Hugs and kisses exchanged under the mistletoe are among the human interactions which can now be automatically recognised by computers from video footage, thanks to new research.
The technology, developed at Oxford University, can also automatically recognise interactions such as handshakes and high fives. It is part of research to enable computers to automatically analyse the content of the vast amount of video footage generated from sources such as TV, films, YouTube and CCTV.

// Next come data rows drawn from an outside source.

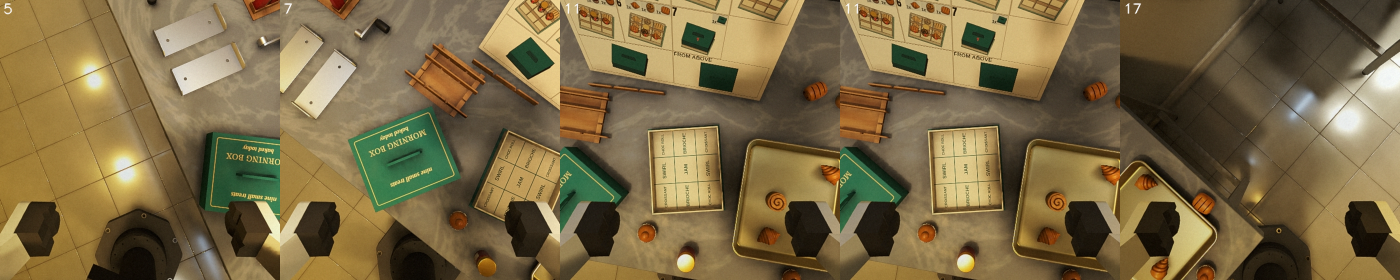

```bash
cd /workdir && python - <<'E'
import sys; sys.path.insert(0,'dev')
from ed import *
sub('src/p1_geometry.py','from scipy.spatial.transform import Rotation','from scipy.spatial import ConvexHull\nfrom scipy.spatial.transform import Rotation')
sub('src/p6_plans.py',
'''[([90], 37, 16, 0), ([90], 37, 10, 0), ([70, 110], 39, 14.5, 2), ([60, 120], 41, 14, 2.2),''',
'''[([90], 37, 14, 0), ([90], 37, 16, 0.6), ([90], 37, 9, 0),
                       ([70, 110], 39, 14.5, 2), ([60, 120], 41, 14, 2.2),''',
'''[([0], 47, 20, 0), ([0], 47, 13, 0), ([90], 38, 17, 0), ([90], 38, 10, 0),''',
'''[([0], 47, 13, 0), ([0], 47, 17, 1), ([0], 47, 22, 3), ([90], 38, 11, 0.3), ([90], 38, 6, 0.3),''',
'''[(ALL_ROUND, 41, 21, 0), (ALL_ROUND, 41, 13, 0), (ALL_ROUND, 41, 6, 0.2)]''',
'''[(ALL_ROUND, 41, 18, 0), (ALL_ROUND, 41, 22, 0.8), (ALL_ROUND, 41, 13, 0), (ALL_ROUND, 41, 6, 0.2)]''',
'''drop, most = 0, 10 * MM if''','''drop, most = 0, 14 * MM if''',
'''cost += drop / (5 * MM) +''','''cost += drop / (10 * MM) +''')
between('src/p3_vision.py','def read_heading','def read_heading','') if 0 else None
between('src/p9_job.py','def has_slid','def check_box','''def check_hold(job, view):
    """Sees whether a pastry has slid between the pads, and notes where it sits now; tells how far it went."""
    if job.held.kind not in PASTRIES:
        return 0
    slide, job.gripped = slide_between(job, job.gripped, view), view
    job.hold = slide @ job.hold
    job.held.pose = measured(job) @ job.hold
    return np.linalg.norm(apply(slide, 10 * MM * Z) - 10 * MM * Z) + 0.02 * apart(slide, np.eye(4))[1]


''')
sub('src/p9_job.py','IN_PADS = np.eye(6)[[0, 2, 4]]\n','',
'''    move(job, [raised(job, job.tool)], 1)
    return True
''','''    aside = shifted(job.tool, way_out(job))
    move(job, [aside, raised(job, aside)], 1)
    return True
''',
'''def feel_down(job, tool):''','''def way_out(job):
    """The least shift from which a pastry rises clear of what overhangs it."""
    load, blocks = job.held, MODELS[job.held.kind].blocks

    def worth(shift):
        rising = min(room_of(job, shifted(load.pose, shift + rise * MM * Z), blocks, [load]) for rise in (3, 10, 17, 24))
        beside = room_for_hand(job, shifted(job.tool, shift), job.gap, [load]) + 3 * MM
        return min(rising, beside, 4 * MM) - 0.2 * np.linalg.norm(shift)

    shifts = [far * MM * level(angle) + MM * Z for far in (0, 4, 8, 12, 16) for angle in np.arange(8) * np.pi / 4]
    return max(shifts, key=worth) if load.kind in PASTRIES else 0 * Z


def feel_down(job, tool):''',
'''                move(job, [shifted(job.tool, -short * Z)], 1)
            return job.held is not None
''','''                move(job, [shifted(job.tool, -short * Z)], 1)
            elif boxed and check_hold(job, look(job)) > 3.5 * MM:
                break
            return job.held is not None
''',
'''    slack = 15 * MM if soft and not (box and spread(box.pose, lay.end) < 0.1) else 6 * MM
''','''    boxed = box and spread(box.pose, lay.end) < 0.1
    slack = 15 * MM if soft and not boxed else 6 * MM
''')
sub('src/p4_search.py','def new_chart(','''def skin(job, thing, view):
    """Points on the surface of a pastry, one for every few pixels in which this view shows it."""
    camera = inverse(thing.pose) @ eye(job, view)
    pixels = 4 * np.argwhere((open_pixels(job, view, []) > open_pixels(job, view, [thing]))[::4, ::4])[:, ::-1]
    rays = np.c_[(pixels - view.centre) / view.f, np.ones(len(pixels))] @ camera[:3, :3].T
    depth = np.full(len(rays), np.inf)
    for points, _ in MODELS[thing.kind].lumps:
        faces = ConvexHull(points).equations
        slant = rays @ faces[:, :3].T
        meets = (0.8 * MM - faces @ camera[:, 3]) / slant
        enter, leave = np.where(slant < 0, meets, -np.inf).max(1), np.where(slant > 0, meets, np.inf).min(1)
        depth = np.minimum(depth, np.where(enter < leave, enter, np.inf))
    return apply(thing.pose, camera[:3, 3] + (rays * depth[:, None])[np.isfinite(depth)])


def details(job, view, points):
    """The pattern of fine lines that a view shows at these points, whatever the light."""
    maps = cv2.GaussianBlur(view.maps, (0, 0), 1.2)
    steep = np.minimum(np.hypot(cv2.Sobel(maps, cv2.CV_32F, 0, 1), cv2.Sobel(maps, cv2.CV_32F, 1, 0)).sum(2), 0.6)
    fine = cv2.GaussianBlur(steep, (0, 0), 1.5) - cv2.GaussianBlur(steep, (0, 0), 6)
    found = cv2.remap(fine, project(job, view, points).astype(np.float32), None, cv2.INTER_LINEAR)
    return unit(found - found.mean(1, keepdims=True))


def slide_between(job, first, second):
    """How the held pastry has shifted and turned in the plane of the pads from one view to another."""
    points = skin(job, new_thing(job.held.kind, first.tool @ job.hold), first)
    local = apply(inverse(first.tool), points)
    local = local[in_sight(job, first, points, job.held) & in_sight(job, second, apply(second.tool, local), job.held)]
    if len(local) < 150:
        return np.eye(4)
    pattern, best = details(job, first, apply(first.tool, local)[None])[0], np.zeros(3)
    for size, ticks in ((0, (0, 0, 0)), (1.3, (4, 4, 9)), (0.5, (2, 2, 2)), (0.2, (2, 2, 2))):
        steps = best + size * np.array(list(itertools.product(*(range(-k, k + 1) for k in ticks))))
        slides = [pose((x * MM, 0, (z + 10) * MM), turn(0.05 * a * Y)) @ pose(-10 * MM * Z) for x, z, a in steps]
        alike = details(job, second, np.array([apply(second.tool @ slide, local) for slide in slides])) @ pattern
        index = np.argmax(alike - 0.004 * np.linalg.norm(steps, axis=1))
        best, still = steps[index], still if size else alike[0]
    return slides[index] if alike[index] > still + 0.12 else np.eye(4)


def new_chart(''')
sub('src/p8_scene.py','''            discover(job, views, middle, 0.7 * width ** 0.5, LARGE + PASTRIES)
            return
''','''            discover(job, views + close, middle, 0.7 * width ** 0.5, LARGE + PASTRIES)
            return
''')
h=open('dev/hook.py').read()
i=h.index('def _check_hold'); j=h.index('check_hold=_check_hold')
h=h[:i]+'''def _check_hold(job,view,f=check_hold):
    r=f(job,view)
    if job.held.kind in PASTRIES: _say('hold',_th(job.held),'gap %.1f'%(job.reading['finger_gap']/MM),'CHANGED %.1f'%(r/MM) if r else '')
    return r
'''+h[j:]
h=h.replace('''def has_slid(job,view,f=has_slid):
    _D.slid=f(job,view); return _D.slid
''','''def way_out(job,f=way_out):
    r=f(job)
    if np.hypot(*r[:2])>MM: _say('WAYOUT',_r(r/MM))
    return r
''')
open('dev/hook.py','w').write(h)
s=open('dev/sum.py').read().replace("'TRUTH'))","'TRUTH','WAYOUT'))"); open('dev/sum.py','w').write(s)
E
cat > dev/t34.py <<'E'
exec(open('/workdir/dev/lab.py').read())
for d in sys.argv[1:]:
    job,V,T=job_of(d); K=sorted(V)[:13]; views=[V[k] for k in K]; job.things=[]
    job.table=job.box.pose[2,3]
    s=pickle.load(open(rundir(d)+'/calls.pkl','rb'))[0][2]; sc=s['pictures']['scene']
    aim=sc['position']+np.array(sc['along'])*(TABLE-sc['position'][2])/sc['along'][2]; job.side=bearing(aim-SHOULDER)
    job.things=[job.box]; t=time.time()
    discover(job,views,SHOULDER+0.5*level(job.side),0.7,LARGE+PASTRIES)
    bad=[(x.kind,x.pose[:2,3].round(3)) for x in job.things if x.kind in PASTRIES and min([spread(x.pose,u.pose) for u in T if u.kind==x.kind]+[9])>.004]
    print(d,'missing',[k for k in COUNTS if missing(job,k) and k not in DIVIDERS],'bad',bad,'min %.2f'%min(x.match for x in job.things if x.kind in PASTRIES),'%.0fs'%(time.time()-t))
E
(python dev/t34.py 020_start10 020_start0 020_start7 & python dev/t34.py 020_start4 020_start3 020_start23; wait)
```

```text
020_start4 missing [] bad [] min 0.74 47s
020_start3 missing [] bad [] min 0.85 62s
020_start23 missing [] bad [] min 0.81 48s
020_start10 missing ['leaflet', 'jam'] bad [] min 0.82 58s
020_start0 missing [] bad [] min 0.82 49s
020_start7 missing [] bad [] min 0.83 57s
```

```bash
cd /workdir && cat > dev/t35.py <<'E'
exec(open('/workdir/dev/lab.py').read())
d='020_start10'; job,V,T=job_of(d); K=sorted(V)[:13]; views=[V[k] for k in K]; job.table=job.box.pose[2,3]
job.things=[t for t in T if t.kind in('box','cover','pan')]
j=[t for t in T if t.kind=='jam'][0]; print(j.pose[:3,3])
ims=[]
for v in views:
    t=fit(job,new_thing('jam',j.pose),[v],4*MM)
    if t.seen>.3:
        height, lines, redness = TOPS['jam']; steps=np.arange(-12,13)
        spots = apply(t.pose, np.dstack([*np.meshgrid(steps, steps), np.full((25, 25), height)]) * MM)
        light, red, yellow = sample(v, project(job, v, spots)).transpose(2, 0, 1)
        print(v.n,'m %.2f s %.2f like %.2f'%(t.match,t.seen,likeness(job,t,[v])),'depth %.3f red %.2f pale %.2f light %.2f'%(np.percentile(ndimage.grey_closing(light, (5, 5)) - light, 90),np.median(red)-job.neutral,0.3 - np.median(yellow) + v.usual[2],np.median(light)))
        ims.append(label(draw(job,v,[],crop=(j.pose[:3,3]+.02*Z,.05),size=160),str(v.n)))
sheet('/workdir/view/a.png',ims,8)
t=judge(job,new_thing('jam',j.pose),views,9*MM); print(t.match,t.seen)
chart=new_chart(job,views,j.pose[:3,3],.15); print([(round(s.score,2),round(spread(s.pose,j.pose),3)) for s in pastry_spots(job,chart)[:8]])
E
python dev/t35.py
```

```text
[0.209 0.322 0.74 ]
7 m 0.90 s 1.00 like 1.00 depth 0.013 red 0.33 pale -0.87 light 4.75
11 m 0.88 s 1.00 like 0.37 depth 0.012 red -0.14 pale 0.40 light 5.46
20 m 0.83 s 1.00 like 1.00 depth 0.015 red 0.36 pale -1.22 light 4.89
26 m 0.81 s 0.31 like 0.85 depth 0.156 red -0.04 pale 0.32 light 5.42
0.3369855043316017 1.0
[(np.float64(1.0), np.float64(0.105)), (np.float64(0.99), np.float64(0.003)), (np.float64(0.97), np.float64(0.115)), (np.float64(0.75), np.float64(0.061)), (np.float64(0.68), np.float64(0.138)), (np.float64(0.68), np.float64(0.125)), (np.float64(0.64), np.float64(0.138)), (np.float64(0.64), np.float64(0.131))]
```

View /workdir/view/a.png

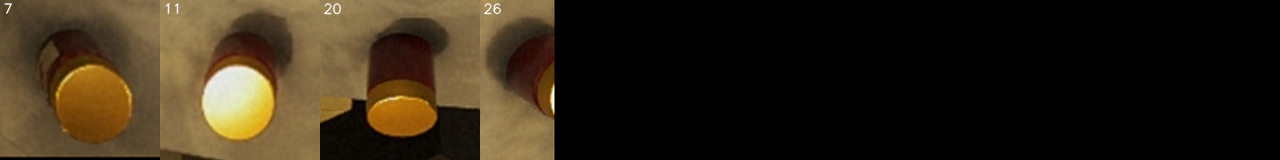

‘Human actions and activities are of central importance in video analysis,’ said Alonso Patron-Perez of Oxford University’s Department of Engineering Science, who led the research. ‘This new work makes it possible to recognise two-person human interactions, such as hugs, kisses and hand-shakes, automatically. Once you can recognise these interactions the applications are numerous: for instance you could automatically search home videos and YouTube for kisses and handshakes or even fast forward CCTV to find incidents.’
The method, developed by an Oxford University team including Alonso Patron-Perez, Dr Ian Reid, Dr Marcin Marszalek, and Professor Andrew Zisserman, is built on algorithms from computer vision and machine learning.
Teaching computers to recognise the interactions involves a number of steps: first, humans are detected and tracked through the video footage; then, once the position of the humans in the video is established, different cues such as head orientation and relative motion of people’s bodies are computed to determine if an interaction occurs and, if it does, what kind of interaction it is.
All this information is computed for several examples of each interaction (the team has focused on four interactions so far: handshakes, high fives, hugs and kisses), and machine learning methods are then used to learn a model for each interaction from these examples.
Alonso Patron-Perez said: ‘Once a computer has learnt these models, human interactions can then be located and recognised in new videos, with the computer able to determine when in the video interactions occur, which people are interacting and what kind of interactions are involved. This work enables computers to make sense of how people are behaving in video footage in a way that has simply not been possible before.’